Выбрать главу

Bourne wiedział o jeszcze jednym łączniku Carlosa; był nim siwowłosy telefonista z centralki „Les Classiques”. Nazywał się Philipe d’Anjou. Jego twarz kojarzyła mu się z przemocą i ciemnością pełną niesamowitych błysków i dźwięków. Tkwił w przeszłości Bourne’a, tego Jason był pewien, i dlatego właśnie musiał postępować ostrożnie. Nie wiedział, z kim mu się ten człowiek kojarzy. Jest jednak łącznikiem Carlosa i podobnie jak Lavier będzie śledzony. Posłuży jako kolejna przynęta do kolejnej pułapki, a później stanie się ofiarą.

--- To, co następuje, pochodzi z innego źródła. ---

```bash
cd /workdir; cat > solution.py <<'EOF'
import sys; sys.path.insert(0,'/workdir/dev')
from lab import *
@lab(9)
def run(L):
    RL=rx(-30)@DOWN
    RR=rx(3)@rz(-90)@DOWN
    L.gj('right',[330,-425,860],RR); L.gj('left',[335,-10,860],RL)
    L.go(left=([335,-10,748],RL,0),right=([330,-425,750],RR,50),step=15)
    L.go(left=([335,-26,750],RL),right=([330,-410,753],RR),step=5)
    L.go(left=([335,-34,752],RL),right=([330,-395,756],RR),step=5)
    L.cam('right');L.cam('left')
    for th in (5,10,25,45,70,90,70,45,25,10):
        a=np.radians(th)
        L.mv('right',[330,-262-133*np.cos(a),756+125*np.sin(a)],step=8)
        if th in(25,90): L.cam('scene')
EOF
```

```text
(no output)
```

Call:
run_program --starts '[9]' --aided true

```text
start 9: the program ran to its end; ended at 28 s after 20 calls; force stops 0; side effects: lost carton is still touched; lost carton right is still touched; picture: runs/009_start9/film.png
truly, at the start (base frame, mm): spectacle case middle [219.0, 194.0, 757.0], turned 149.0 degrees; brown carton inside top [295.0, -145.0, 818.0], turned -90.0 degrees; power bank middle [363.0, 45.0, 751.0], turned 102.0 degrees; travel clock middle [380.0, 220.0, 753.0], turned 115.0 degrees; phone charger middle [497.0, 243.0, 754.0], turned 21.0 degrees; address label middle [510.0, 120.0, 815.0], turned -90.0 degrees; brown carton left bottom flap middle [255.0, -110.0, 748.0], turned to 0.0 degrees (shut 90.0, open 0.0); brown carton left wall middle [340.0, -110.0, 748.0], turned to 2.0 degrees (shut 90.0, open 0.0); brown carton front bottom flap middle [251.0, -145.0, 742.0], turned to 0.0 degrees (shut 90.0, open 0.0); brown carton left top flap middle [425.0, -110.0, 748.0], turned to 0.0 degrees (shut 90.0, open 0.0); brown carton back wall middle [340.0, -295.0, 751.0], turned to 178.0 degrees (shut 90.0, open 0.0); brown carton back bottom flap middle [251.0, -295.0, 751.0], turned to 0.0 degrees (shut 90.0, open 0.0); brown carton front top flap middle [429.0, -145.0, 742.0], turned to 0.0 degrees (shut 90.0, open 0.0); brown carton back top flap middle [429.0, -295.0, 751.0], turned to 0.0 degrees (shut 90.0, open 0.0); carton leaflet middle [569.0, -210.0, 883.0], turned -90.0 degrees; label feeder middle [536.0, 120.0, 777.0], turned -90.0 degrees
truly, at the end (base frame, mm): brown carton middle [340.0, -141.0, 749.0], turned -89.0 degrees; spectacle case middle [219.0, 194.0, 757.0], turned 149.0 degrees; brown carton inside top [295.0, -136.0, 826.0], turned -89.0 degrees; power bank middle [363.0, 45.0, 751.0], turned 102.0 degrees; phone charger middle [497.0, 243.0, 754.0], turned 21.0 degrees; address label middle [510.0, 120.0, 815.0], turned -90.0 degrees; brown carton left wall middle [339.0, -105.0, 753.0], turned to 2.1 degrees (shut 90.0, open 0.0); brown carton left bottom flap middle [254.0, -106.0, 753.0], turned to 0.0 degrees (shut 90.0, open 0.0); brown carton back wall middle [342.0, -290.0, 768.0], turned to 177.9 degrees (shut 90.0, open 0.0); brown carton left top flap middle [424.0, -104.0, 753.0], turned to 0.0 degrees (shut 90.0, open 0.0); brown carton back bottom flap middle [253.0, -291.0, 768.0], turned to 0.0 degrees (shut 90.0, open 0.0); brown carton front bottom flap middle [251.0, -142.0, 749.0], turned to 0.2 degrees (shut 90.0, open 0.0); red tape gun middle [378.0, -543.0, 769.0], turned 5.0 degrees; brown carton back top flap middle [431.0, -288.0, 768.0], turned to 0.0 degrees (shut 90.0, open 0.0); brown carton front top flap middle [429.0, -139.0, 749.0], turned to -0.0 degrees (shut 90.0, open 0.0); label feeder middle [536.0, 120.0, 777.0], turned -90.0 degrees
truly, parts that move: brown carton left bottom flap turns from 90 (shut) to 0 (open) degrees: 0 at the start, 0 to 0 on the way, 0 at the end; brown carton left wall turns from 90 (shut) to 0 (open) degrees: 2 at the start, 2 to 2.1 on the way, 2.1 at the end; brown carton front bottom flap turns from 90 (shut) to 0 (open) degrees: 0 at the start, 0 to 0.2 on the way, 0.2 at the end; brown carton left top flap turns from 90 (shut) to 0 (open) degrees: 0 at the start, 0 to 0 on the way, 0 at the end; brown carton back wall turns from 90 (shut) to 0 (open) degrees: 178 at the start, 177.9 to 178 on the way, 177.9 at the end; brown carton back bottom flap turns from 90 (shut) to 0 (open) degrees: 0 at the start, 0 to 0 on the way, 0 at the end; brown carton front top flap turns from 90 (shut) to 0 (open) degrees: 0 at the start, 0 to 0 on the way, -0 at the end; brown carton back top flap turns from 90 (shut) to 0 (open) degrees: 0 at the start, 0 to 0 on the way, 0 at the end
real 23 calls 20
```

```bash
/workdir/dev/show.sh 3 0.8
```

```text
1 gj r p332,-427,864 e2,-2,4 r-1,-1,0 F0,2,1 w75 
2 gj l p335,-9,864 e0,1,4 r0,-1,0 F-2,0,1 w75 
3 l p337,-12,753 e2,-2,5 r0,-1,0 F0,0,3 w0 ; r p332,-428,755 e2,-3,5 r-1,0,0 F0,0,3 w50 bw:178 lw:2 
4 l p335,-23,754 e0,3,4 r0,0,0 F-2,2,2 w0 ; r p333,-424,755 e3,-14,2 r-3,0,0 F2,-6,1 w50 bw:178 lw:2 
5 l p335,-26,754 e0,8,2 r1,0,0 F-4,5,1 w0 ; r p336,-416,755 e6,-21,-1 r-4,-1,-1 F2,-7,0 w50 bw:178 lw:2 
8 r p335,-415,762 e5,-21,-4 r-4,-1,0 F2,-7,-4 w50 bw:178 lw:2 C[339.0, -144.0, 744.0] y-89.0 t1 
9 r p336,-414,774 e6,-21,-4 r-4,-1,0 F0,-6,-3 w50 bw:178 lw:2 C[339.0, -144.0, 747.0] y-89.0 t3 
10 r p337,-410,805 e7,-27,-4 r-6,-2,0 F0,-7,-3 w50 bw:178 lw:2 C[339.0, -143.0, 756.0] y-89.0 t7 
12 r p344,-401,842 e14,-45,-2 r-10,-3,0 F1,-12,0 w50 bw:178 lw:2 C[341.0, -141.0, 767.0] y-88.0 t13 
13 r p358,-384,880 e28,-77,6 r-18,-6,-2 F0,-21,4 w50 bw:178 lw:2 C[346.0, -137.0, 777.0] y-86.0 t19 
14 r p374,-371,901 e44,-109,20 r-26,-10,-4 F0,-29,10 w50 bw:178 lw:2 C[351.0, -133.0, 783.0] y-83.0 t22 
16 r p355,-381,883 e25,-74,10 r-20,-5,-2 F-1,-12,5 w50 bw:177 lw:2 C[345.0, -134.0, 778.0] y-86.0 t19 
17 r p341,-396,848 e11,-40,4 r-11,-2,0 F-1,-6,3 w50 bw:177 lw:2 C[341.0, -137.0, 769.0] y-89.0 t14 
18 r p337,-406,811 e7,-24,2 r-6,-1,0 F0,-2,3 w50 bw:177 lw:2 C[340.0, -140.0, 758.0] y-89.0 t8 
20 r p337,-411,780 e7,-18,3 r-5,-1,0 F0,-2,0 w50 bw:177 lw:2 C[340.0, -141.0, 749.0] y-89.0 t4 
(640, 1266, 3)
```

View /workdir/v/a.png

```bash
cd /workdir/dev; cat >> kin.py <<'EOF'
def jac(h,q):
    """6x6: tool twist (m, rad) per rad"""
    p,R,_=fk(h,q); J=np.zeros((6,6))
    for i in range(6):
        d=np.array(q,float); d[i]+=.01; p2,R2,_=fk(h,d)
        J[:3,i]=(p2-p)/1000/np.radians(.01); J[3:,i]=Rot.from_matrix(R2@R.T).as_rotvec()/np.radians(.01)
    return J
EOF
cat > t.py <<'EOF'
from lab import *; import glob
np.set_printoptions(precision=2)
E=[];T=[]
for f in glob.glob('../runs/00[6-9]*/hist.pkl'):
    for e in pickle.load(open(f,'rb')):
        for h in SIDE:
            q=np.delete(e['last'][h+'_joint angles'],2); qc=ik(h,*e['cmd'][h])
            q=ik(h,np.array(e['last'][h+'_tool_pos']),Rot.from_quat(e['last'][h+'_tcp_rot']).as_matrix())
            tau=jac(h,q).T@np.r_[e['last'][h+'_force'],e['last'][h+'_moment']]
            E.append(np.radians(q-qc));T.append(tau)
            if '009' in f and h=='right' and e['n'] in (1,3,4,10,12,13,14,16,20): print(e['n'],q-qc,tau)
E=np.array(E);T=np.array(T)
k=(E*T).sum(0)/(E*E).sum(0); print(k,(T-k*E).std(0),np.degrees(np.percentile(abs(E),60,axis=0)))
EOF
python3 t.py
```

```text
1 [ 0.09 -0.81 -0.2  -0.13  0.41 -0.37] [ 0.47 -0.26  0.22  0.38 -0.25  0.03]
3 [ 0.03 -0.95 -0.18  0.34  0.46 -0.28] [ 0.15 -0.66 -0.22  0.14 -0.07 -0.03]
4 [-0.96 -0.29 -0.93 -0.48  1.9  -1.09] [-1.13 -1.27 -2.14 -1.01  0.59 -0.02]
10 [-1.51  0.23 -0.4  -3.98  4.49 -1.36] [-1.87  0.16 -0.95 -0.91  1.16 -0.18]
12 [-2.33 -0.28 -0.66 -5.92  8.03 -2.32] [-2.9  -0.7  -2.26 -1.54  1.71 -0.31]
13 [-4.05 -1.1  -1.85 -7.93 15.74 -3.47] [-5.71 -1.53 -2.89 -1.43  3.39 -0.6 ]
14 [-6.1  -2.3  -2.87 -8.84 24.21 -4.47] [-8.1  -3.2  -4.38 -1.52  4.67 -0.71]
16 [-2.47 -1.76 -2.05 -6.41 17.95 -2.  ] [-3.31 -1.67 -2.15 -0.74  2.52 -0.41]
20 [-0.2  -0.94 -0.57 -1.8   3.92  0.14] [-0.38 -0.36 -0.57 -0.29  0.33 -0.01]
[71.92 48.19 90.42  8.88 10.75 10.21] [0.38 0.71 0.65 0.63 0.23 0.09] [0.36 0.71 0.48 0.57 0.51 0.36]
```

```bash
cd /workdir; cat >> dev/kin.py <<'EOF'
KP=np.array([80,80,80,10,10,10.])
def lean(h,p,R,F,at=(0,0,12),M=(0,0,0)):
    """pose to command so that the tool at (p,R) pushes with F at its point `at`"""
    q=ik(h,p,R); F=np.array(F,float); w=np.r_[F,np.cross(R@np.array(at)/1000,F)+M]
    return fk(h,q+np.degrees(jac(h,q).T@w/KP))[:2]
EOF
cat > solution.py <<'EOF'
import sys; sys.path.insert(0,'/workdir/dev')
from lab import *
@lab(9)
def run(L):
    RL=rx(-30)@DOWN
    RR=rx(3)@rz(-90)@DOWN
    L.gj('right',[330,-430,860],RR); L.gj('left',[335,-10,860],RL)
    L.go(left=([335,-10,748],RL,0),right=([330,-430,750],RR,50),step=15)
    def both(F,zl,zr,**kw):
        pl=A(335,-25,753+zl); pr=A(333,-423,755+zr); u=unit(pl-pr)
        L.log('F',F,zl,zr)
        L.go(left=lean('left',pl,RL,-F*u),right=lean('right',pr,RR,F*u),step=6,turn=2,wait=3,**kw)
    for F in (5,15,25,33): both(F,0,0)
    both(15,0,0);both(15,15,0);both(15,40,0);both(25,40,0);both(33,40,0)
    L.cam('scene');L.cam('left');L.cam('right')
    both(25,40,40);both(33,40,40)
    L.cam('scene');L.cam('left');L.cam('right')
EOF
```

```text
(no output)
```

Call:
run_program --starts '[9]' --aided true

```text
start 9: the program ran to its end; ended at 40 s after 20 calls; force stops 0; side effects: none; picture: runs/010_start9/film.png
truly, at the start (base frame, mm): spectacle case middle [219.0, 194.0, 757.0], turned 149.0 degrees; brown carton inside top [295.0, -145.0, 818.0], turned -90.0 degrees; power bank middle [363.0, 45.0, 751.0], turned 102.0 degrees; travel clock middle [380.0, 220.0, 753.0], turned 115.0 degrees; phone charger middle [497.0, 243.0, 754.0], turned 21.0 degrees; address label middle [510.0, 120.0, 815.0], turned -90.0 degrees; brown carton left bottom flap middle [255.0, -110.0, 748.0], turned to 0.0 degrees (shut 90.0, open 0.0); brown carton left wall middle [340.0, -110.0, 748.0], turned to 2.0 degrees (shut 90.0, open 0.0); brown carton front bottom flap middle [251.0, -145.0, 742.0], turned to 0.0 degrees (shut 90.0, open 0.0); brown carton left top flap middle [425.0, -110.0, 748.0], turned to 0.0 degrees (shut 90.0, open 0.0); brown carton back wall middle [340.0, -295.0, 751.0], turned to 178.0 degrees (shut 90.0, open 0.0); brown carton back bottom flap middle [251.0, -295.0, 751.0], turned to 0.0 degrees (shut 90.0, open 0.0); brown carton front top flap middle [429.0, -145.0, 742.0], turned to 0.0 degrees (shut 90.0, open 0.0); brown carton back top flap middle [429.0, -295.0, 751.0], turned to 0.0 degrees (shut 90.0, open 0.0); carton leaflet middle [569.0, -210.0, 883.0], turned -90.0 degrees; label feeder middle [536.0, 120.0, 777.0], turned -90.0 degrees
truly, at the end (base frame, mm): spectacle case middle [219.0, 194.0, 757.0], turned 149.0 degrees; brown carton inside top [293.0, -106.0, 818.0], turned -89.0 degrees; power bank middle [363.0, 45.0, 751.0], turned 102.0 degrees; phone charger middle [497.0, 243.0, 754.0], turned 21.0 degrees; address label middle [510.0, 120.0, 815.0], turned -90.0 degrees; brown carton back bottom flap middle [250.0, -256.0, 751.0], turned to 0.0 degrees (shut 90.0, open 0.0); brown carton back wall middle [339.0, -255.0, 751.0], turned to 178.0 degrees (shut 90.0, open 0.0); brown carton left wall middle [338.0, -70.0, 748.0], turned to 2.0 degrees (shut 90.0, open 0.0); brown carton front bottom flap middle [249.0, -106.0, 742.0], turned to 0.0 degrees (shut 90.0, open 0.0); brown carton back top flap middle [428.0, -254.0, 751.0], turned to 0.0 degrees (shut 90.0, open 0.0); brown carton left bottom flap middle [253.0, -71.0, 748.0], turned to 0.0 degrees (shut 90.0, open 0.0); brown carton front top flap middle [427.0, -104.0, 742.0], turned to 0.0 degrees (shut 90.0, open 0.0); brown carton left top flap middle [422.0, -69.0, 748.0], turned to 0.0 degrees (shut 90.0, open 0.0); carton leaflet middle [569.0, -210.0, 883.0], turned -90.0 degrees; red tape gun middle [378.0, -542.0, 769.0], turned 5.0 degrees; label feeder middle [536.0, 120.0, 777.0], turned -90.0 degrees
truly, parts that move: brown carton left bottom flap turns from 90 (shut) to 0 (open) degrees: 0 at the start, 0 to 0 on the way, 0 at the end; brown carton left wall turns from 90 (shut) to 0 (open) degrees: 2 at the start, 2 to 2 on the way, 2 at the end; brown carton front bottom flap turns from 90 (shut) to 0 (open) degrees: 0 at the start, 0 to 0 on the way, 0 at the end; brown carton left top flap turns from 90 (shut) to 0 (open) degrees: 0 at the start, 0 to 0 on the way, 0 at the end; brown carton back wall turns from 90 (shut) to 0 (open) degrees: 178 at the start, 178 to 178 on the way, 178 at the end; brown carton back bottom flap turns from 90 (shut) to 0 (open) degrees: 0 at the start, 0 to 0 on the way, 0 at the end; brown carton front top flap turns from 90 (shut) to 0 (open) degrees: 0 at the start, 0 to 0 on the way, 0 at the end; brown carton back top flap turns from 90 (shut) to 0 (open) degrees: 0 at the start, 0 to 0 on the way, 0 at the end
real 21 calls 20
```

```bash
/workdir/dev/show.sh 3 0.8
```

Czy było tylko tych dwoje? Czy są inni? A skromny urzędnik o twarzy bez wyrazu? Może nie jest urzędnikiem, lecz kimś zupełnie innym? Albo dostawcą, który spędza całe godziny na Saint-Honoré oficjalnie załatwiając sprawy firmy, być może tkwi tam z innego, ważniejszego powodu? A ona? Albo też ten masywnie zbudowany projektant, René Bergeron, którego ruchy były tak szybkie i płynne?

Nagle Bourne zesztywniał, oparł głowę o tylne siedzenie. Powróciło nagle niedawne zdarzenie. Bergeron. Skóra o ciemnym odcieniu, szerokie ramiona podkreślone opiętymi, podwiniętymi rękawami… ramiona unoszące się w miejscu nad zwężającym się torsem i silne nogi, które poruszały się ze zwierzęcą, kocią szybkością.

Jak to możliwe? Czy inne domysły były jedynie złudzeniem, jak fragmenty twarzy, które już kiedyś widział i wyobrażał sobie jako twarz Carlosa? Czy morderca – nie znany swoim łącznikom – jest w samym środku swojego gangu, kontrolując i decydując o każdym kroku? Czy to Bergeron?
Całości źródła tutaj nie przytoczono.